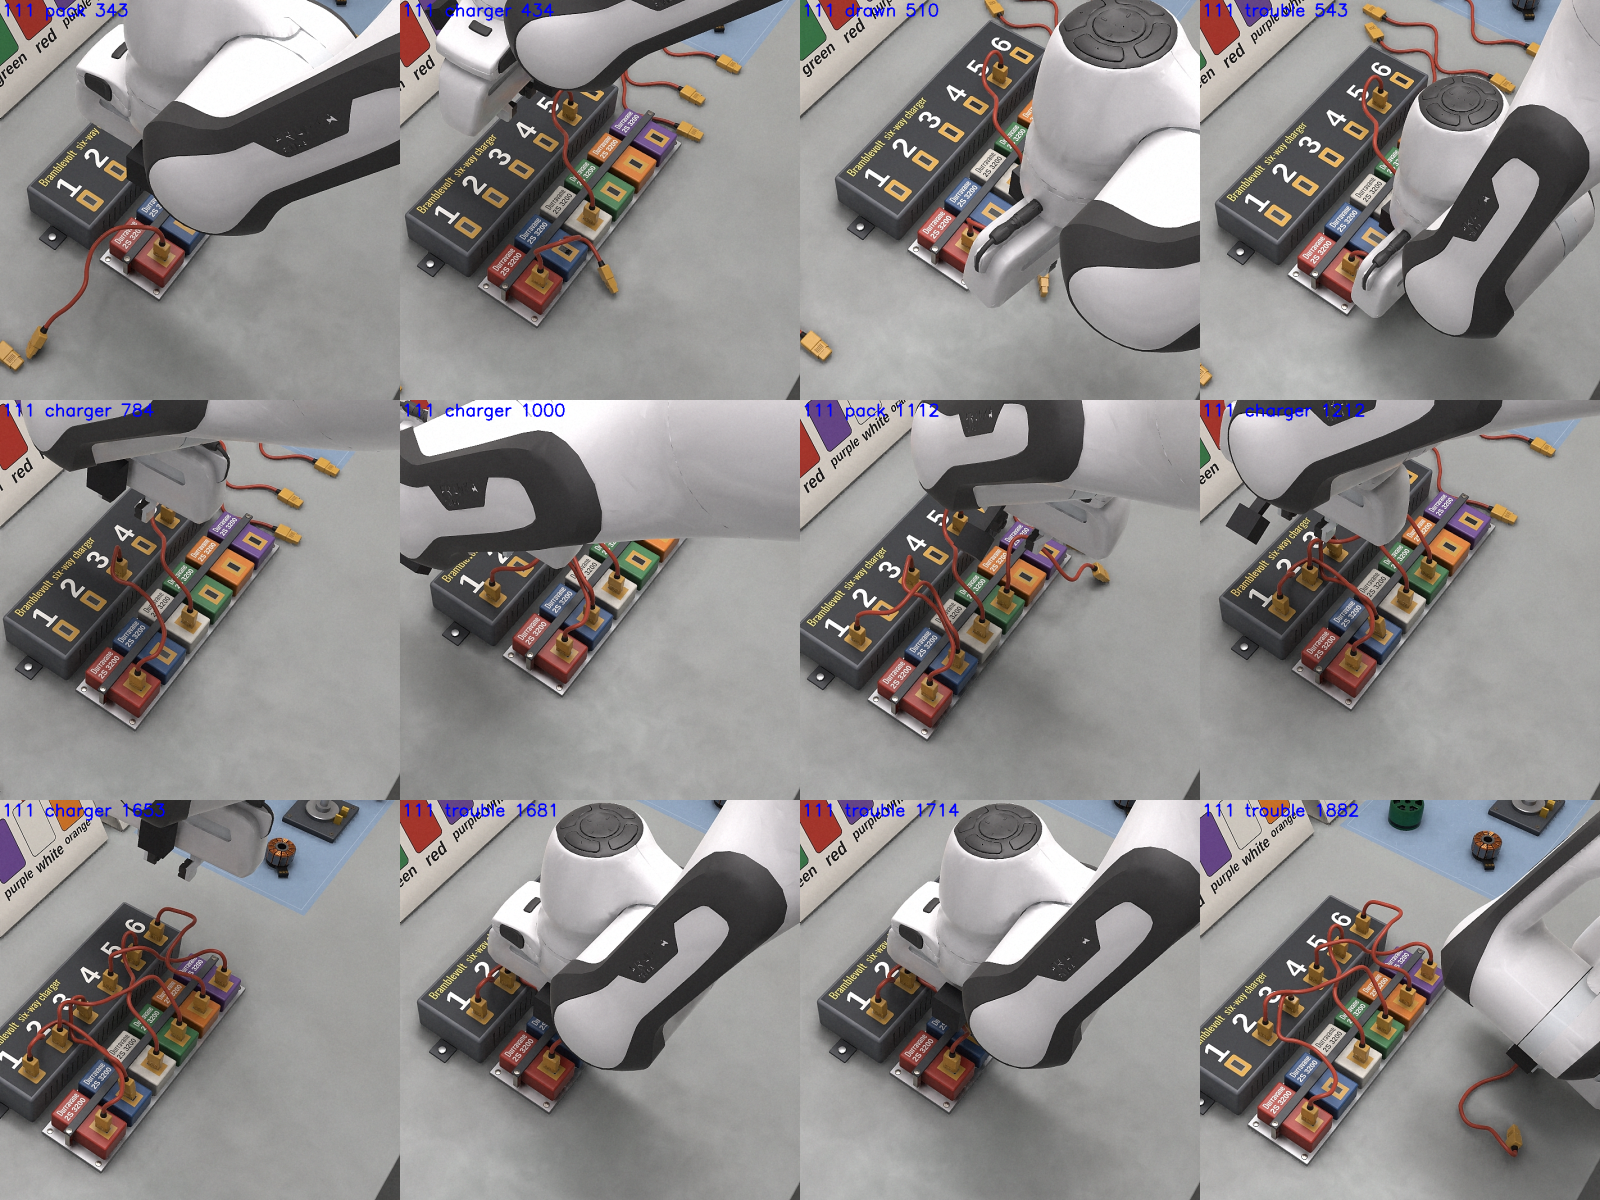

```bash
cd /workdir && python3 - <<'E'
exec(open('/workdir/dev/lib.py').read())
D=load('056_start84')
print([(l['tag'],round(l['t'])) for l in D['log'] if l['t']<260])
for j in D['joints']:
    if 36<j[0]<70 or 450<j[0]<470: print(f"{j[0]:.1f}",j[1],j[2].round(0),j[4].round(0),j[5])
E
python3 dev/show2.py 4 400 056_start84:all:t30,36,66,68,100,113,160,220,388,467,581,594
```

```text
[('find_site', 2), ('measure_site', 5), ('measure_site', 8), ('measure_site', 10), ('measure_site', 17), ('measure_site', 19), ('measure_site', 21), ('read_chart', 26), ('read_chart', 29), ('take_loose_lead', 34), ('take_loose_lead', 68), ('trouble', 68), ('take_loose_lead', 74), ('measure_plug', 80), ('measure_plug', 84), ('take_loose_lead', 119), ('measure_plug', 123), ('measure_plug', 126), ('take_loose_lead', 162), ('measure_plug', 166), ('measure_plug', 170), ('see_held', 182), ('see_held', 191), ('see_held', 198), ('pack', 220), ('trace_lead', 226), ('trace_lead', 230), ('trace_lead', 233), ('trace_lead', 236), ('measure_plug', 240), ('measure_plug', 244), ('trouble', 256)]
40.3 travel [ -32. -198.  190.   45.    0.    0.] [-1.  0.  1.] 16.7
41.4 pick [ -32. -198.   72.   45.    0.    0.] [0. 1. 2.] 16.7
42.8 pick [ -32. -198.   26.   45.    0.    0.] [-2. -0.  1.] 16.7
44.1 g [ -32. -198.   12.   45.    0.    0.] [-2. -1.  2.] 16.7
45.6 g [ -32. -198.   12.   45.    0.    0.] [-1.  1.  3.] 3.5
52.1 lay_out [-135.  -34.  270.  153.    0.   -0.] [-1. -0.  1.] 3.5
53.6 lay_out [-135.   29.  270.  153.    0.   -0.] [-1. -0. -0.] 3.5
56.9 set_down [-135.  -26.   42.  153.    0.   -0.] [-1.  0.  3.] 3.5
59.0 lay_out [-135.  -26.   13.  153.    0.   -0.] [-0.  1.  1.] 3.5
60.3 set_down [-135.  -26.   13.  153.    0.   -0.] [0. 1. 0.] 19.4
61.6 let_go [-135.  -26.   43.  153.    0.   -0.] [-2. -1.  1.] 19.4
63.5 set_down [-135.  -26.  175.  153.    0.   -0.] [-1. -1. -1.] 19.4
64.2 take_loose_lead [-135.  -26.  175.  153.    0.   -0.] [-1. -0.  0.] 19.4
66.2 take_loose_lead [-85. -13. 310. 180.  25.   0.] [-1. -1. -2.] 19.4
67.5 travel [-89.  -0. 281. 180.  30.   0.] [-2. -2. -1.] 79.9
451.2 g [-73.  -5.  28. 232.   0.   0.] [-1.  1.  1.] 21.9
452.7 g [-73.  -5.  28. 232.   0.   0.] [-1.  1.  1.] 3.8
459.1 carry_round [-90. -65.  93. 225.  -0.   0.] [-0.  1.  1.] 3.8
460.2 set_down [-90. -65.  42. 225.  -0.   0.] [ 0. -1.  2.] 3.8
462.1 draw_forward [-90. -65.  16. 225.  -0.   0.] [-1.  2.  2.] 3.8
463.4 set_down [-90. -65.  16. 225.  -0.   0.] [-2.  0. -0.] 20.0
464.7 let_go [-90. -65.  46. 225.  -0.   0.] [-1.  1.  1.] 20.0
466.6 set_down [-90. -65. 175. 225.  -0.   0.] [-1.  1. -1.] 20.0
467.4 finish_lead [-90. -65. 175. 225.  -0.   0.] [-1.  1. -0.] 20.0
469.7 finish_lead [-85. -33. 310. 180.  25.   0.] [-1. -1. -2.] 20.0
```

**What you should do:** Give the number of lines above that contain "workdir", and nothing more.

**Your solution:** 2